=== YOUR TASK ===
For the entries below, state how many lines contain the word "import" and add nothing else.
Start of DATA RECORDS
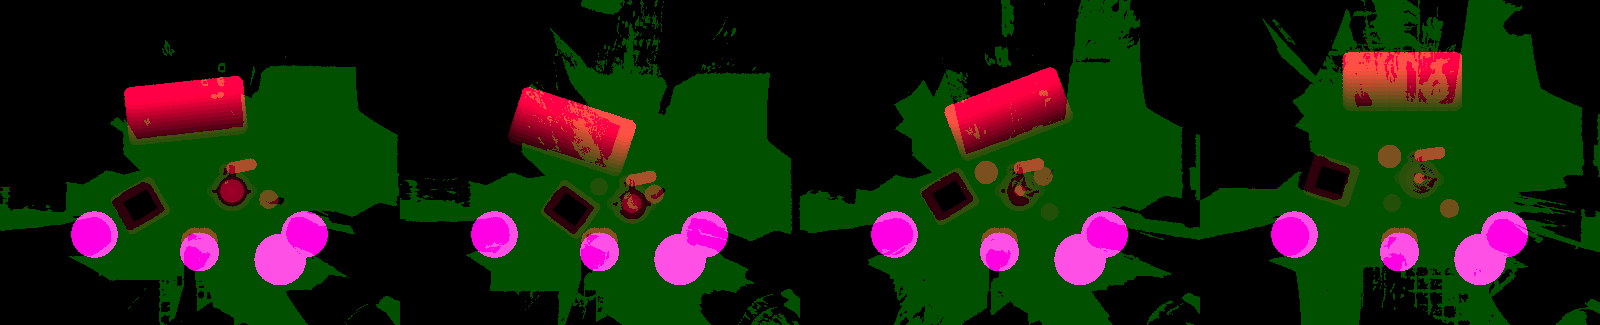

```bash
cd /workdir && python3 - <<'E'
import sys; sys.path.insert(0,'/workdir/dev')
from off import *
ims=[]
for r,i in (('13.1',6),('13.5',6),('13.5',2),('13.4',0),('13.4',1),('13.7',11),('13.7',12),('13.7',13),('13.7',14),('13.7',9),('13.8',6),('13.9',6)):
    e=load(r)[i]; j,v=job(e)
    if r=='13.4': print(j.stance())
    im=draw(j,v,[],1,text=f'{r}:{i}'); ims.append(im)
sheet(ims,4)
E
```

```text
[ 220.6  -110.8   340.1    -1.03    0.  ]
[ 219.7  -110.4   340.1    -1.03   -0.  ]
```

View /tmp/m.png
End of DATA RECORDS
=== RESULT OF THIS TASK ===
2